From: Physician-assisted suicide: a review of the literature concerning practical and clinical implications for UK doctors

Mr. A, a 63-year-old Oregonian, called a PAS helpline to request PAS the day he received a diagnosis of terminal lung cancer. He was distraught and saw no purpose in chemotherapy, saying "I might as well end it". The worker informed him that he had actually called a group offering support and palliative care for individuals considering PAS. He ended up discussing his concerns and described having suicidal feelings that first began after his mother committed suicide when he was 21. After her death, he attempted suicide 3 times and was treated for depression in a psychiatric hospital. With the worker's support, he decided to get treatment for his depression from his GP and to start chemotherapy and radiation treatment which alleviated his physical symptoms. He disclosed his diagnosis to his daughter, who became involved.
One year later, he obtained a PAS prescription from a doctor who had actively publicized assisting the suicide of a depressed patient, and who did not consider a psychiatric consultation to be "necessary" for Mr. A. Another doctor associated with the PAS movement was in contact with Mr. A to discuss the PAS option. When asked if this doctor knew of his psychiatric history, Mr. A replied that they "didn't get into that. Our conversations were superficial".

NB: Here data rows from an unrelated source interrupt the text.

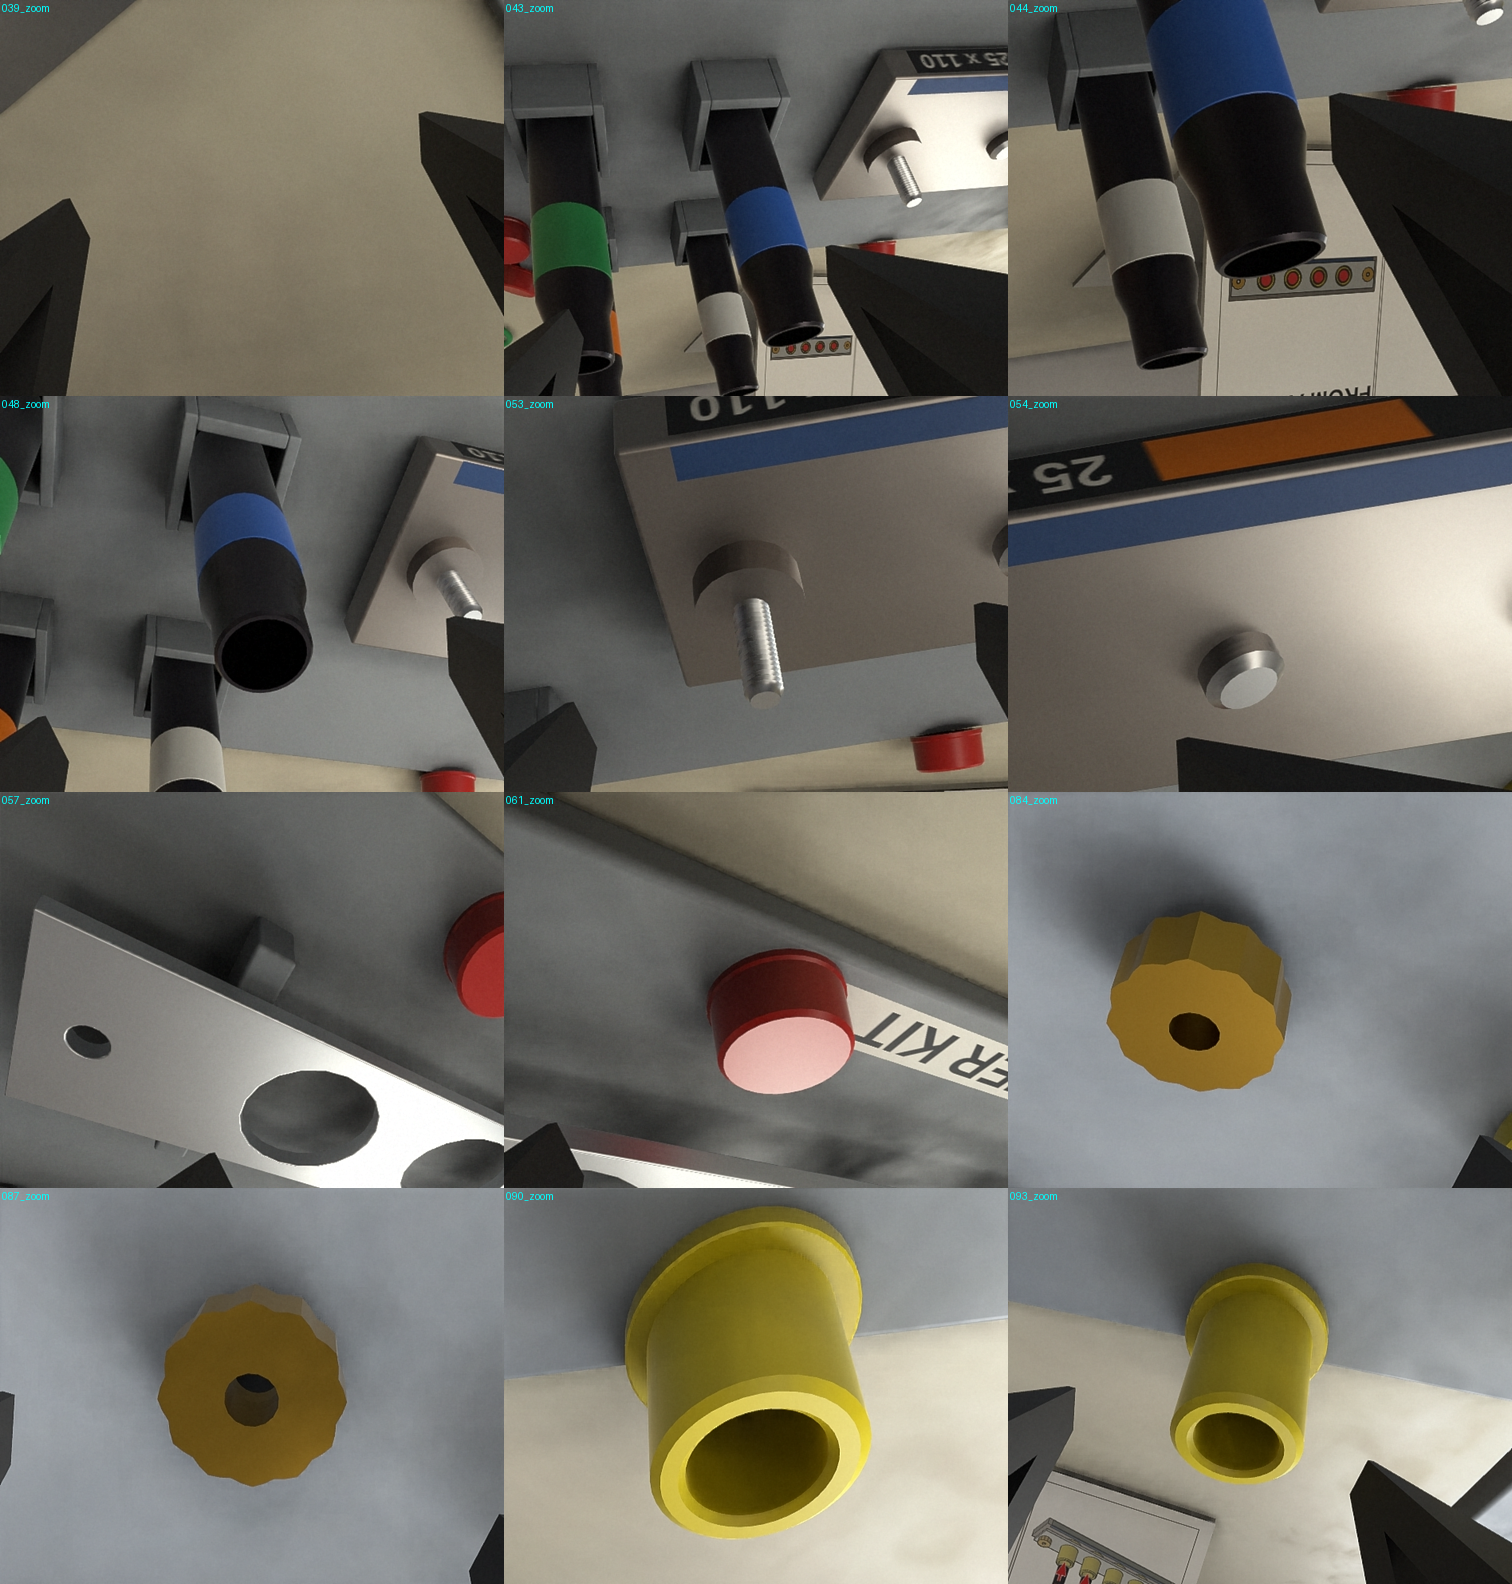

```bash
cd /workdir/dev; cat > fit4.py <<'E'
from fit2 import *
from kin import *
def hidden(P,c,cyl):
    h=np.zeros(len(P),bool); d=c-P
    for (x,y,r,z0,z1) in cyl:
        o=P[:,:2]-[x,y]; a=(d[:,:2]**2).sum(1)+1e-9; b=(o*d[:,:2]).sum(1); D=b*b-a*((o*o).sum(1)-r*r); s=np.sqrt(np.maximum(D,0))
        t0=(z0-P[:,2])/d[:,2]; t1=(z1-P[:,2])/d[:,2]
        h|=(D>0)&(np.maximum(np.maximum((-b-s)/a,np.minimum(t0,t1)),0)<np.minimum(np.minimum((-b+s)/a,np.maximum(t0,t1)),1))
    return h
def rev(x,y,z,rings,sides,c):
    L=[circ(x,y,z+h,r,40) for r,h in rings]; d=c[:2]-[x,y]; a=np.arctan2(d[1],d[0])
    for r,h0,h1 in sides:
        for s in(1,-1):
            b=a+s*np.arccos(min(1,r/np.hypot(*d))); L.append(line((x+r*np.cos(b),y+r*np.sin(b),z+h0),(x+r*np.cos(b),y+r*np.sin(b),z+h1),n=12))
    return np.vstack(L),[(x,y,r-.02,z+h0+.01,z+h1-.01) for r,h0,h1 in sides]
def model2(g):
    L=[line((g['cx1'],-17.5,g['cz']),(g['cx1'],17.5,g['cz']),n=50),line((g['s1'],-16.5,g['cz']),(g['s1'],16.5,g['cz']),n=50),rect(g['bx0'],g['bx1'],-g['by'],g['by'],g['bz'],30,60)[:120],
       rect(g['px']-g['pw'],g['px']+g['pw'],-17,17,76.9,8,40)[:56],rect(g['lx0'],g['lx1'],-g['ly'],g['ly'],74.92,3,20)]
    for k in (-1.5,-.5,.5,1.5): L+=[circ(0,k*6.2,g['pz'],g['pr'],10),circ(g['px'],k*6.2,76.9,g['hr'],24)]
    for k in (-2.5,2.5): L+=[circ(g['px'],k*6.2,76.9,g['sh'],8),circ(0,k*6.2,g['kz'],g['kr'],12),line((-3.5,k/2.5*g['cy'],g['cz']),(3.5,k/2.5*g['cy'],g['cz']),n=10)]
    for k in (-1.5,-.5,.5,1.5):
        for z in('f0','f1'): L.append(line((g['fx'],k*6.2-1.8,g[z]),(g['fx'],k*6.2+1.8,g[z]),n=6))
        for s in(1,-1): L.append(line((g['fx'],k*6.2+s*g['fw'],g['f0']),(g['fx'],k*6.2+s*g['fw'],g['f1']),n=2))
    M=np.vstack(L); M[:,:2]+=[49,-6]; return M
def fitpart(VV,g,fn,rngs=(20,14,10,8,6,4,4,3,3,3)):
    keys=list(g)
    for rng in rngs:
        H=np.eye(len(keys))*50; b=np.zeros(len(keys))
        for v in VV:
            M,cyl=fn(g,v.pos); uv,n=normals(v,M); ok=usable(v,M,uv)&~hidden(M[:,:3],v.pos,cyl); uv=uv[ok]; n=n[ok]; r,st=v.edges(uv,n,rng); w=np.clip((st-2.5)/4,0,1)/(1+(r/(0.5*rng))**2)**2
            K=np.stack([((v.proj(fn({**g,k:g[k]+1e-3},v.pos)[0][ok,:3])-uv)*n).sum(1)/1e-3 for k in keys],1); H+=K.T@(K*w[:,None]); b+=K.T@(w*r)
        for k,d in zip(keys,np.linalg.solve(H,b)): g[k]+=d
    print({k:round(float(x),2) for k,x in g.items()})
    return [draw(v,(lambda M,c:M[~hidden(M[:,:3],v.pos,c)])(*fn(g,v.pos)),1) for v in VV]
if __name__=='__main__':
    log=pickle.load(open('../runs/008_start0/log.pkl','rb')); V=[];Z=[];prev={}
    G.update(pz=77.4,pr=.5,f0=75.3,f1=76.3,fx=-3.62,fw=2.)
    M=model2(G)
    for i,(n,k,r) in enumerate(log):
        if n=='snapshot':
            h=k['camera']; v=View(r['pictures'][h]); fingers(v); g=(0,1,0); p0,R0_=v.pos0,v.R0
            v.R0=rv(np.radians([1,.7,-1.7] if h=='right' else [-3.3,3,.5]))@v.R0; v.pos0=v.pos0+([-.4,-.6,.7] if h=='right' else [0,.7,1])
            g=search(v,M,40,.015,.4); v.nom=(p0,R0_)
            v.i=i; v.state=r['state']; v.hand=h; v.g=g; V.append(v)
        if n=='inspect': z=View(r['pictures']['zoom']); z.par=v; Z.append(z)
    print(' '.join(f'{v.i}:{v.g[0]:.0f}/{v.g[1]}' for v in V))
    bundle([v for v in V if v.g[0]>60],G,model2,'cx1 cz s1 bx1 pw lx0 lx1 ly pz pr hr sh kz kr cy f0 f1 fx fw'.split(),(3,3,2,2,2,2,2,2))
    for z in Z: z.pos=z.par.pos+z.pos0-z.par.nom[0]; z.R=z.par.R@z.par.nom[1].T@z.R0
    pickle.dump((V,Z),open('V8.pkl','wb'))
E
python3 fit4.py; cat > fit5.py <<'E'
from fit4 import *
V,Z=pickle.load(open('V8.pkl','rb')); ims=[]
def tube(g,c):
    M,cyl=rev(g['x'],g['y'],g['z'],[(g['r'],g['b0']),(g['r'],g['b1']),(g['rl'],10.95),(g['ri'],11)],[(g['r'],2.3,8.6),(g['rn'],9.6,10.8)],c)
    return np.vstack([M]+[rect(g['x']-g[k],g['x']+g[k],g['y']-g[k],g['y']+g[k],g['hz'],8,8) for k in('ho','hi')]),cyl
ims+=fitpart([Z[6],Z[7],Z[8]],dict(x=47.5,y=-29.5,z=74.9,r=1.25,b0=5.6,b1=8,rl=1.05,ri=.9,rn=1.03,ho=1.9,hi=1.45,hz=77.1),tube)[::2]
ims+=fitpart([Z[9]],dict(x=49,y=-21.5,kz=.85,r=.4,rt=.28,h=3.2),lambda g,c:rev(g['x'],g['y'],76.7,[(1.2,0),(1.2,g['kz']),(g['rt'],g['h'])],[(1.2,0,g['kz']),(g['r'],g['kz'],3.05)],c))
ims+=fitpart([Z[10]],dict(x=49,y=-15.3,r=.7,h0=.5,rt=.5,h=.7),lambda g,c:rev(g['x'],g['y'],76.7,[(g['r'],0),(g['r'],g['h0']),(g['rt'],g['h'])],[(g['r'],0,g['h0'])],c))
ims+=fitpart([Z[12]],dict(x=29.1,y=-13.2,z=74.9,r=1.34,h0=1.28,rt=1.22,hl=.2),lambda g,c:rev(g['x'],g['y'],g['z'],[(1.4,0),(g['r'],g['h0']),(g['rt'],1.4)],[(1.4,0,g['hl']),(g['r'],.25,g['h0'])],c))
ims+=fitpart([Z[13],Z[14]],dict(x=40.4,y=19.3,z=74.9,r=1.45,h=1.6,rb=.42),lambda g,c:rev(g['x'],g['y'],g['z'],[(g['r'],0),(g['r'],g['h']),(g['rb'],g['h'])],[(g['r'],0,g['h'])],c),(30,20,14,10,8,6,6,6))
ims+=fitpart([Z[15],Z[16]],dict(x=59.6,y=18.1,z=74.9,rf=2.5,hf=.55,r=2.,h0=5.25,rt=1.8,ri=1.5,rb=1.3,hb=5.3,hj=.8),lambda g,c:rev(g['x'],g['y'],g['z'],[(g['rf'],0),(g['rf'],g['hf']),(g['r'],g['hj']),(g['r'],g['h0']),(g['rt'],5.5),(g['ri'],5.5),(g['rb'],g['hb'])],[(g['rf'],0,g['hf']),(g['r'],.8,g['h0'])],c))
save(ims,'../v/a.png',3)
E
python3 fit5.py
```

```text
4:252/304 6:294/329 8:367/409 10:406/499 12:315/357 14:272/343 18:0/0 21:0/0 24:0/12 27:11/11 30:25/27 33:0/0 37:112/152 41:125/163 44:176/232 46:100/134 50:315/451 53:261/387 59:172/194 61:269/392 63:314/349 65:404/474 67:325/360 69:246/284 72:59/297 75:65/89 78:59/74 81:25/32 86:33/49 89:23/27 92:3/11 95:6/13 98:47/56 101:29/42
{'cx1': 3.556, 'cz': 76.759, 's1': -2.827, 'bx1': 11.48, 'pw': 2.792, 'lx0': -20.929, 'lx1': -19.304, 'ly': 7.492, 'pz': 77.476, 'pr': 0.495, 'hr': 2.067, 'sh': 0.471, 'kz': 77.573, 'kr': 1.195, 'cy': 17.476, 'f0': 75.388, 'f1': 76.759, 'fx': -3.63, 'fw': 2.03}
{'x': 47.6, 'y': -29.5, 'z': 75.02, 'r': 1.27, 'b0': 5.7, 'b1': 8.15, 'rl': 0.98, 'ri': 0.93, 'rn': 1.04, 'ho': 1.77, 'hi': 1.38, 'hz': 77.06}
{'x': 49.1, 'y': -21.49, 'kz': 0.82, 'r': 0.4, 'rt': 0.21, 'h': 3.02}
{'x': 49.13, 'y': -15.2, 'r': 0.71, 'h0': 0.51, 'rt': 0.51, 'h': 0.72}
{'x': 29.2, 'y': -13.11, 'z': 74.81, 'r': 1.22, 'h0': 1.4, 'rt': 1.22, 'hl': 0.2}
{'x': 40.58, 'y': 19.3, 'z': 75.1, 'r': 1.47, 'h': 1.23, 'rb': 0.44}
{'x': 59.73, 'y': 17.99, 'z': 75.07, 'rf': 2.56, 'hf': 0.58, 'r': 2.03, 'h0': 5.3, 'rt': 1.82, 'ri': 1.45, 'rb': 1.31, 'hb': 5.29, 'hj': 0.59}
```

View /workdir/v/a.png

Six months later, Mr. A was admitted involuntarily to a psychiatric ward for suicidal and homicidal thoughts. In addition to being diagnosed with a depressive disorder and narcissistic personality traits, he was diagnosed with intermittent delirium, probably from his numerous sedative medications. During his hospitalization, some of his doctors did not provide comprehensive psychiatric assessment or treatment, seeming to compartmentalize his suicidal symptoms under the rubric of PAS. Prior to his discharge, although firearms were removed from his house based on his risk to self and others, and guardianship was set up due to his "periods of confusion and impaired judgement", his treating doctors did not remove the assisted suicide drugs prescribed by the PAS doctor because they were unsure of their legal right to do so. Mr. A had now long outlived his original prognosis of 6 months, so a PAS doctor gave him a new prognosis of 6 months to live so that his assisted suicide would be "legal".
Mr. A's suicidal urge receded, but returned 3 weeks before his death when he experienced pain from constipation and from stopping his pain medicine in the midst of confusion and paranoia. He was desperate from the pain and on the verge of taking the overdose. His PAS doctor offered to sit with him while he took it. His GP and palliative care worker offered him reassurance, rehydration and a morphine pump. He accepted these interventions and his confusion, pain, fear and suicidality quickly cleared. He was much relieved in the remaining weeks of his life despite his physical deterioration [16].